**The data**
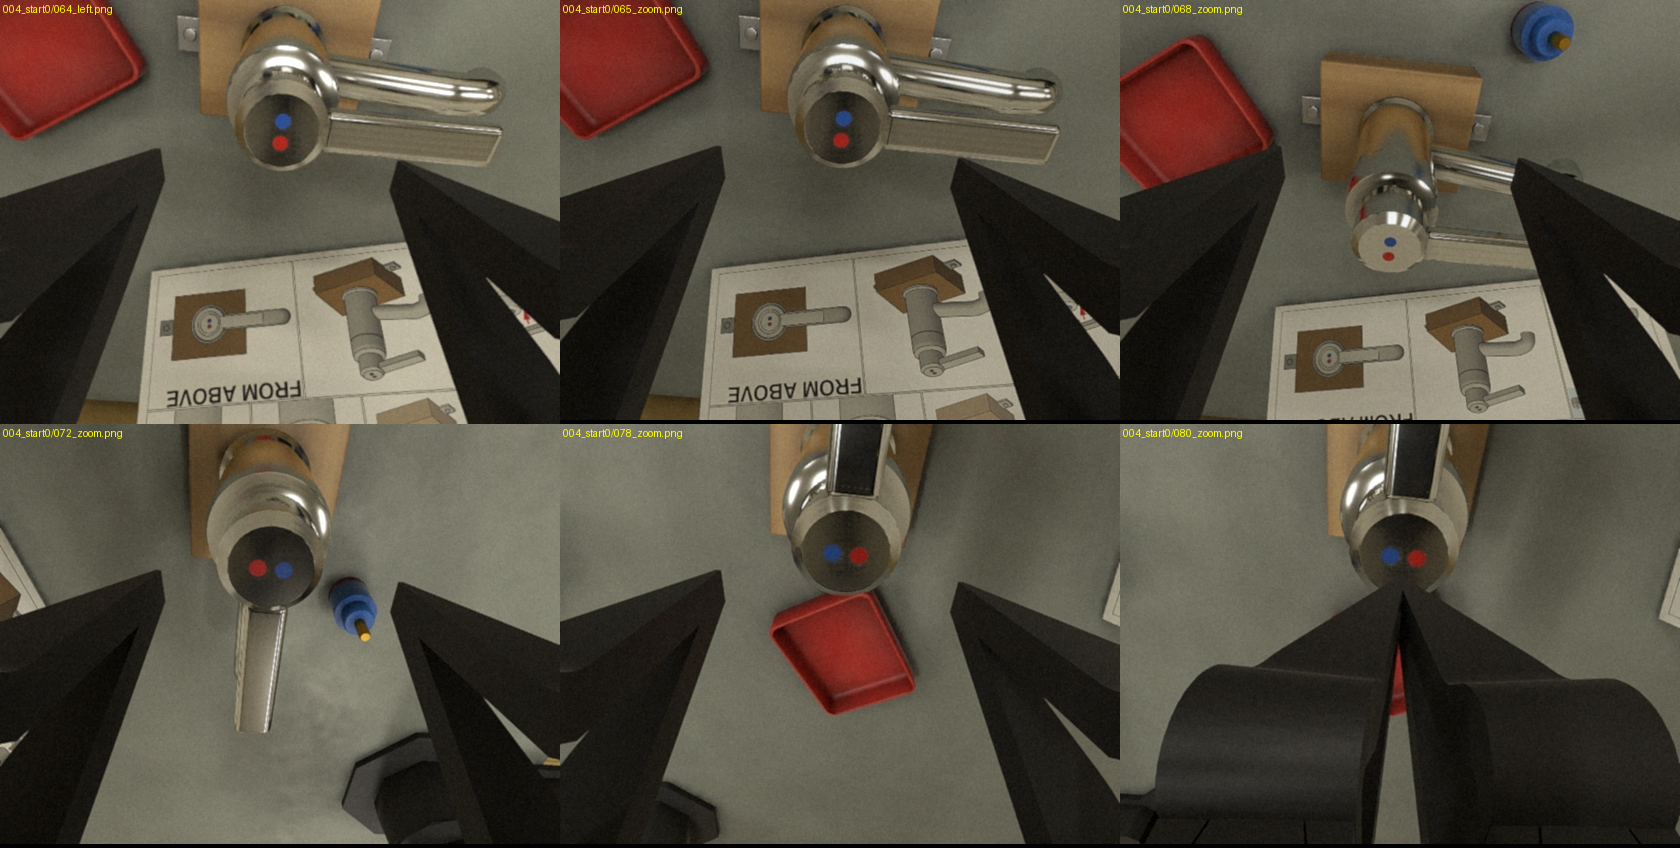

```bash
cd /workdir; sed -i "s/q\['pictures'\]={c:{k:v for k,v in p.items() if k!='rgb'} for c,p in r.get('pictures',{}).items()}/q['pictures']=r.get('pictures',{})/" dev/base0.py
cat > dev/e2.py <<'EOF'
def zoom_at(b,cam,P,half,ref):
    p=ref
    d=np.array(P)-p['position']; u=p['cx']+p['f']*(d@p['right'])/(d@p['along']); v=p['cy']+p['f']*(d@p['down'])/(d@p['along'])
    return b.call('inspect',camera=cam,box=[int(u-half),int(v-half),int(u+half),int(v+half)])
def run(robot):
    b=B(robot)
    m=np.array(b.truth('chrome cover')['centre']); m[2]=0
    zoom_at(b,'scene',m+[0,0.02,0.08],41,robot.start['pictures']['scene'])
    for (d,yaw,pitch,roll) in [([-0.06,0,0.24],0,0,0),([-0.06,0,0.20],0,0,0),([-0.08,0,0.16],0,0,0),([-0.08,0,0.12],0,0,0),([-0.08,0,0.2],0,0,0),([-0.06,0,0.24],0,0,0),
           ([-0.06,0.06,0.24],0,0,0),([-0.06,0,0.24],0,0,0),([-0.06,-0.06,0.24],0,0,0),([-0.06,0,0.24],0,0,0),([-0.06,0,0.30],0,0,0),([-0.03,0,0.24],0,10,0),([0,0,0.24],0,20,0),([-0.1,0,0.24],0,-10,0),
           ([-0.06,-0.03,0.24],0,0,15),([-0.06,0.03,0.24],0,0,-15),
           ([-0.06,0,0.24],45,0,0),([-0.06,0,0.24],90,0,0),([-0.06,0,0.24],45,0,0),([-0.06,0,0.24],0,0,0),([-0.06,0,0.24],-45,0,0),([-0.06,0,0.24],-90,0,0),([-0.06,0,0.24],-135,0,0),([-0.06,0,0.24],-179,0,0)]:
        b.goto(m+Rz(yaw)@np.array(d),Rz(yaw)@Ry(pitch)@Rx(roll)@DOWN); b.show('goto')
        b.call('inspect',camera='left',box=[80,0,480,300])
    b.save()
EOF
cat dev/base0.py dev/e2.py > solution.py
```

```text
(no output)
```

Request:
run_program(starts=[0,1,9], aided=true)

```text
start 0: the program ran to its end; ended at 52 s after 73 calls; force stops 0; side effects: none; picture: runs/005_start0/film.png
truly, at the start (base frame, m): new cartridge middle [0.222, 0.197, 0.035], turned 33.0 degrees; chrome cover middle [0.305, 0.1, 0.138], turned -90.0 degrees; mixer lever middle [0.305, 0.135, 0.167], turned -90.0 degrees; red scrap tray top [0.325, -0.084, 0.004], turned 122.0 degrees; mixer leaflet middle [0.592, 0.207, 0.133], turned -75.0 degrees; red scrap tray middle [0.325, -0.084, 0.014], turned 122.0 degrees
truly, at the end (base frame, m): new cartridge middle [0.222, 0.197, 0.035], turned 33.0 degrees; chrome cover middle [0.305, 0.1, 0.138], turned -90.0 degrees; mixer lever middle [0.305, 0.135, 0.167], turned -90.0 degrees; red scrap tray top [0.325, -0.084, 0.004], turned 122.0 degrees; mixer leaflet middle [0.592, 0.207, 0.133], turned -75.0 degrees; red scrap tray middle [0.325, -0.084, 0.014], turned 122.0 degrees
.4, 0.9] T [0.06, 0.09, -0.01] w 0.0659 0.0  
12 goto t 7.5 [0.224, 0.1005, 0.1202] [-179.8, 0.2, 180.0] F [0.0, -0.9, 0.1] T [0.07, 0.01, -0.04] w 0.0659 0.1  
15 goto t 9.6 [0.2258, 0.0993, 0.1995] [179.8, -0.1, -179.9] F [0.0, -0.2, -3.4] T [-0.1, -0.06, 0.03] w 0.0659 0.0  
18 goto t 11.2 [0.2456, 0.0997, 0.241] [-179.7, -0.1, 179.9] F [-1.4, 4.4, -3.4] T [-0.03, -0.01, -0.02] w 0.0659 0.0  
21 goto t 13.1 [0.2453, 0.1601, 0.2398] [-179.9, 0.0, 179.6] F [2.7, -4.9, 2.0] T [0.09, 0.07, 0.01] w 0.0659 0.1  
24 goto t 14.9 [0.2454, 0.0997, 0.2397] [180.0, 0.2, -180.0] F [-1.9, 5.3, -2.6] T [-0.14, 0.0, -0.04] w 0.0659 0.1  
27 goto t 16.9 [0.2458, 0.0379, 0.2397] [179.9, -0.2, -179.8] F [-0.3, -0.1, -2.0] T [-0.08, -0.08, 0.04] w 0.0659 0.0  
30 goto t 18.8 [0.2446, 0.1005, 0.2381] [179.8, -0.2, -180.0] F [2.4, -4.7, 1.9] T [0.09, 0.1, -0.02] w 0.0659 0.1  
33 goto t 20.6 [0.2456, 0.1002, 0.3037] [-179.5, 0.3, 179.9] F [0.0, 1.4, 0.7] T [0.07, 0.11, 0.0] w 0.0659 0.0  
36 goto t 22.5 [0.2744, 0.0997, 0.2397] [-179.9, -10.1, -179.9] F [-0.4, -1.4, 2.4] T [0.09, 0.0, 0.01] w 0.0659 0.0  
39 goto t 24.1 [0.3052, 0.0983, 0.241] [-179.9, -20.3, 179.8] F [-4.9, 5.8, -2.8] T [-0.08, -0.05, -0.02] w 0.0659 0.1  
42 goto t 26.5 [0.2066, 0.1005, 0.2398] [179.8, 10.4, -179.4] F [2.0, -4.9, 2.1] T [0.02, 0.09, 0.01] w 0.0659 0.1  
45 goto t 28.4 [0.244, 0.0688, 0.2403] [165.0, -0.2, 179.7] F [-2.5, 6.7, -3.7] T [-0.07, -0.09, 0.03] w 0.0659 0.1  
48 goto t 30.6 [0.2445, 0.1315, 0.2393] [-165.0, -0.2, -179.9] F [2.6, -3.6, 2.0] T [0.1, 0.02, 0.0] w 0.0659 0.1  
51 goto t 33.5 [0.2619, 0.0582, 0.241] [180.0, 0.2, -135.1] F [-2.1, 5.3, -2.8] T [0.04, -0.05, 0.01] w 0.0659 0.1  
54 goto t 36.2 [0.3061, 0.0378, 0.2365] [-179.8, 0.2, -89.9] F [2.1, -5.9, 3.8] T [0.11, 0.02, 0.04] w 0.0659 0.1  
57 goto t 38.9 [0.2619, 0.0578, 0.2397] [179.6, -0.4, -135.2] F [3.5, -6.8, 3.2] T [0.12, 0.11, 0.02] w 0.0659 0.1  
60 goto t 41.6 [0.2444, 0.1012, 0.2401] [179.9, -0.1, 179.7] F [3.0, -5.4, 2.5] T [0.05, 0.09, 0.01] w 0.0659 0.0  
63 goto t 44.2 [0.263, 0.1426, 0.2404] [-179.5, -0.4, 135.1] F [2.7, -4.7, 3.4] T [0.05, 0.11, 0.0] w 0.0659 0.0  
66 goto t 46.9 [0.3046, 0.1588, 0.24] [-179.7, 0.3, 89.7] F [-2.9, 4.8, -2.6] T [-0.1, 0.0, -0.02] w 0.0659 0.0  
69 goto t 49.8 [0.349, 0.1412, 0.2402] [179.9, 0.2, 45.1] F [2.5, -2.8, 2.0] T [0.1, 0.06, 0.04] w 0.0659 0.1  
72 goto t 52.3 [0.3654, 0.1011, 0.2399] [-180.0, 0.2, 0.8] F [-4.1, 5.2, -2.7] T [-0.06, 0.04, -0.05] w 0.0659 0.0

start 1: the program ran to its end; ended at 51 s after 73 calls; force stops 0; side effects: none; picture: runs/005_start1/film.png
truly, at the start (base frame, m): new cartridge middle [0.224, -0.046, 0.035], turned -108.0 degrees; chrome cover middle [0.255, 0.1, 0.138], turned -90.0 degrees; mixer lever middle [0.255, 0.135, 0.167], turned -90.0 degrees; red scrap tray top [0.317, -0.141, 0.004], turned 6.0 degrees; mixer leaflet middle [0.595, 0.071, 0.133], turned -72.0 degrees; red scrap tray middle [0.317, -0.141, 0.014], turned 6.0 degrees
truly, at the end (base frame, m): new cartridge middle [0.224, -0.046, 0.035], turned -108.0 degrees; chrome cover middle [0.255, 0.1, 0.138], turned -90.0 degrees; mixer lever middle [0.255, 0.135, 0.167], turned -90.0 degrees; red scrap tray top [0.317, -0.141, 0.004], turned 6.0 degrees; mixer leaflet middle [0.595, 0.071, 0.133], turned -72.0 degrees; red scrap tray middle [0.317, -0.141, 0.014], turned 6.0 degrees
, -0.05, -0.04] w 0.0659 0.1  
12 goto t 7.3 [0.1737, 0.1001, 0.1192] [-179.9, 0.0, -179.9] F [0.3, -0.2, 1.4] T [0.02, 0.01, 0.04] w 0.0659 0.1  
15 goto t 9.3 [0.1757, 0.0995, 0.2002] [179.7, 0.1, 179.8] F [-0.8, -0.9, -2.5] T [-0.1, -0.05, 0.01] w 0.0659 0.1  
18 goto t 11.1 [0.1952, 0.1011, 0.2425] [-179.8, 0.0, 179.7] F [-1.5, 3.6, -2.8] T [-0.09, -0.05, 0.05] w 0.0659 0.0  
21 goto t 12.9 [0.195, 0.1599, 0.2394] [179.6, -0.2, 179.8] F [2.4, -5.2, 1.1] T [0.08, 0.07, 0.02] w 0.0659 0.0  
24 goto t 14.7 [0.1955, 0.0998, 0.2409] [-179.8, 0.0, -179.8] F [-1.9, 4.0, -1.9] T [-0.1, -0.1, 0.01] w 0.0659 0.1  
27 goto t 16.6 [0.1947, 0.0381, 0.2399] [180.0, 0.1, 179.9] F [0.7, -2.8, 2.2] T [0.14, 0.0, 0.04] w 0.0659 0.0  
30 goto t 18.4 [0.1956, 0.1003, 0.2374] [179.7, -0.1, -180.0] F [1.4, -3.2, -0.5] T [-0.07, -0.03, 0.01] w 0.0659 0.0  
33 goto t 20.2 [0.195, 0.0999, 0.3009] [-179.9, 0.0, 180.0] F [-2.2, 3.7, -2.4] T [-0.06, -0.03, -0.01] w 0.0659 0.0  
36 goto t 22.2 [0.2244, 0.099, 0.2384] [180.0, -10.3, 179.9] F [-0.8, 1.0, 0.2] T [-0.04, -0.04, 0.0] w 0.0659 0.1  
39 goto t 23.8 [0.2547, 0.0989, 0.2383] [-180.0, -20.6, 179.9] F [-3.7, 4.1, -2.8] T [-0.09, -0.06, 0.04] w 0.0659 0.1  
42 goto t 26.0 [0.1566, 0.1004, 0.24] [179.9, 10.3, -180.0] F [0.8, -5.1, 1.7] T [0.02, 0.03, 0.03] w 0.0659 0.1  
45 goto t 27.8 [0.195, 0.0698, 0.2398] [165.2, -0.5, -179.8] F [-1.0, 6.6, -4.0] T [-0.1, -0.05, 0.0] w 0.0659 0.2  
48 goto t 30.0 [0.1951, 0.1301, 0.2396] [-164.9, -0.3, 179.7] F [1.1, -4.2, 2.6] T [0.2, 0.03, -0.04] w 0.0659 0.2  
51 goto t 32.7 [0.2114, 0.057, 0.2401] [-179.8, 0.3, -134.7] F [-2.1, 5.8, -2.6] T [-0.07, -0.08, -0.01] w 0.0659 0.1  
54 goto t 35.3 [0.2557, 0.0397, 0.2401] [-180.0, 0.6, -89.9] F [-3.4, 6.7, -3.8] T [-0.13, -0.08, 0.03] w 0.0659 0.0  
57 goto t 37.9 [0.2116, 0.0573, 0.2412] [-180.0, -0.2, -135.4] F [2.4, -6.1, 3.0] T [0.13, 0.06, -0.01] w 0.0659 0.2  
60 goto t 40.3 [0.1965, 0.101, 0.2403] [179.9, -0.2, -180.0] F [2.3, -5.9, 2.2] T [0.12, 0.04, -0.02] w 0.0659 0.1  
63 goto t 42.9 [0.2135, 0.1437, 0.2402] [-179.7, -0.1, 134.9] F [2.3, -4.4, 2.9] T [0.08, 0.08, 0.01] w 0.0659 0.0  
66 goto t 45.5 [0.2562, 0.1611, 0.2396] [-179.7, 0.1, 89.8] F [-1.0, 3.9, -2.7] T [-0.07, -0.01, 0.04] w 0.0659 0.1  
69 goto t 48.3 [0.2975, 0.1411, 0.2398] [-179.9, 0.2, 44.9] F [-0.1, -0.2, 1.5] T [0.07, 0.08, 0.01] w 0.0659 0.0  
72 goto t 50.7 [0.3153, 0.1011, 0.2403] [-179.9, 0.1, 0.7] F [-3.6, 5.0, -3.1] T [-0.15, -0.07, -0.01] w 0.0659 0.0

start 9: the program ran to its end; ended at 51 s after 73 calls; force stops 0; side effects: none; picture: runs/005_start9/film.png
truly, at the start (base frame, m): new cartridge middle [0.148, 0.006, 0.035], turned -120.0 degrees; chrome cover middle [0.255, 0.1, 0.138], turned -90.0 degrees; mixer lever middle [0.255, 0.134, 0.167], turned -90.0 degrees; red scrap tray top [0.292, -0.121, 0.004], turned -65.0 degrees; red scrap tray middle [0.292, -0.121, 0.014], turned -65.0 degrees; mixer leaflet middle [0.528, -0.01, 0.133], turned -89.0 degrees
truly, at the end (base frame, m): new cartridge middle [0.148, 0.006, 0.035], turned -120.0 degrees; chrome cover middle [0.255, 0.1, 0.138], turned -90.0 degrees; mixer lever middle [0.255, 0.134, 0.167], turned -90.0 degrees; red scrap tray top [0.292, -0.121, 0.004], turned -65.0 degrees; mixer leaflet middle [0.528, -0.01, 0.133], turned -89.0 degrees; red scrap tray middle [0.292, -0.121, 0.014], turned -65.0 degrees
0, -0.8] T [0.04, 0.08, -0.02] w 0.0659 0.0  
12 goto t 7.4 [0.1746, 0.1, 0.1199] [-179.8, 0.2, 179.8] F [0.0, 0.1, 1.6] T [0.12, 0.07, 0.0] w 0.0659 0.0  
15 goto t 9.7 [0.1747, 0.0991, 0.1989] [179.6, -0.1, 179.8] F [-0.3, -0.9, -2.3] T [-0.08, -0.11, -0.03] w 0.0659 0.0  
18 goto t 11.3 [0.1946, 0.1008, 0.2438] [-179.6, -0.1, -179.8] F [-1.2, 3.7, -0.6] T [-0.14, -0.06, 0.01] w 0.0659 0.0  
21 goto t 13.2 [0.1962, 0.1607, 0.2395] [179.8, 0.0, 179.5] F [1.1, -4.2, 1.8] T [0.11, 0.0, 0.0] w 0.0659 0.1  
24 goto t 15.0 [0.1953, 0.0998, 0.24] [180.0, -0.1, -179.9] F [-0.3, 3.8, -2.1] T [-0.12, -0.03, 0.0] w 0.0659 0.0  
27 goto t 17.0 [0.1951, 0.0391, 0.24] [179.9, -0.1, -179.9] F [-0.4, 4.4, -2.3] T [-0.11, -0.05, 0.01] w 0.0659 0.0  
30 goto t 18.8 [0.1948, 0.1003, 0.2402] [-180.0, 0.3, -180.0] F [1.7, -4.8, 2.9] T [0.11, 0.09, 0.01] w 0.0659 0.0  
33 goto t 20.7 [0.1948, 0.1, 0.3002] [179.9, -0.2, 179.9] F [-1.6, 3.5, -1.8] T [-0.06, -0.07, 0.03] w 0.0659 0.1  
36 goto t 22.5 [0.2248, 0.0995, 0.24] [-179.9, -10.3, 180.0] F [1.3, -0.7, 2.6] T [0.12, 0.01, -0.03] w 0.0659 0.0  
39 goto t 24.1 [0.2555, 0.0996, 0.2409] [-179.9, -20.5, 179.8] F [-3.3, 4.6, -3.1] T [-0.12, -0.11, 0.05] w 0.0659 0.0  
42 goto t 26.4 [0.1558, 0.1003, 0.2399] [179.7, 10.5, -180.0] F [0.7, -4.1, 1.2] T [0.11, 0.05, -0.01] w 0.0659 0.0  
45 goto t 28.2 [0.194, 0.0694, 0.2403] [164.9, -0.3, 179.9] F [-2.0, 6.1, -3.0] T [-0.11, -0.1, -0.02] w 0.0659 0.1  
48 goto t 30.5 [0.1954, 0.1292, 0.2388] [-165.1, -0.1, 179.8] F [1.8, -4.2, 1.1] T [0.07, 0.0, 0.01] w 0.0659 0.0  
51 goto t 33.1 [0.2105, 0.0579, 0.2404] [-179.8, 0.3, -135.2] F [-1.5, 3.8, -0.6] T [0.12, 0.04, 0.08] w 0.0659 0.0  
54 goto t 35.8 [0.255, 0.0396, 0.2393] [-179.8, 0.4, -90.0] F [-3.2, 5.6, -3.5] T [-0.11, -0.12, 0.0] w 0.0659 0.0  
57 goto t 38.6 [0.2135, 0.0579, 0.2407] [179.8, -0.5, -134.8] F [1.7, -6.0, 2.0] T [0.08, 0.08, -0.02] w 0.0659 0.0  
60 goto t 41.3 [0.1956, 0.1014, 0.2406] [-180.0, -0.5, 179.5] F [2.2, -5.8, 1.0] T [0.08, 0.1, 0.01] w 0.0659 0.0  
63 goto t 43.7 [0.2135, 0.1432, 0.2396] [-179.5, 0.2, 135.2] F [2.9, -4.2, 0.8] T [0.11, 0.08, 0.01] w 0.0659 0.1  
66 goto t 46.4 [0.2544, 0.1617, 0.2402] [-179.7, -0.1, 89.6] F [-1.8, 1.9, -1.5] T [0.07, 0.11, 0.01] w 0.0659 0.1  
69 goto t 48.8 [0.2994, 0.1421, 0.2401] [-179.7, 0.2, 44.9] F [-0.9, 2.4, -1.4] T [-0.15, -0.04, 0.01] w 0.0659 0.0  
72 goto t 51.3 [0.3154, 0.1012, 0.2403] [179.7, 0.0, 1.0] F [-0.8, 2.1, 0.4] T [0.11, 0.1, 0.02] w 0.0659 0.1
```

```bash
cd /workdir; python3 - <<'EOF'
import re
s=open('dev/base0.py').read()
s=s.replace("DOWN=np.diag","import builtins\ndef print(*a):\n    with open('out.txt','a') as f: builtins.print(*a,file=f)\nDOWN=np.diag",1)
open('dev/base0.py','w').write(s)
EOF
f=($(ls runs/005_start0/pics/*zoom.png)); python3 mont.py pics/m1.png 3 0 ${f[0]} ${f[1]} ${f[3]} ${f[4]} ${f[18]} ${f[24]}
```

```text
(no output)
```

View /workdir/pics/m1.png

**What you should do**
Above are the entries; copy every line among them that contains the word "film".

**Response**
start 0: the program ran to its end; ended at 52 s after 73 calls; force stops 0; side effects: none; picture: runs/005_start0/film.png
start 1: the program ran to its end; ended at 51 s after 73 calls; force stops 0; side effects: none; picture: runs/005_start1/film.png
start 9: the program ran to its end; ended at 51 s after 73 calls; force stops 0; side effects: none; picture: runs/005_start9/film.png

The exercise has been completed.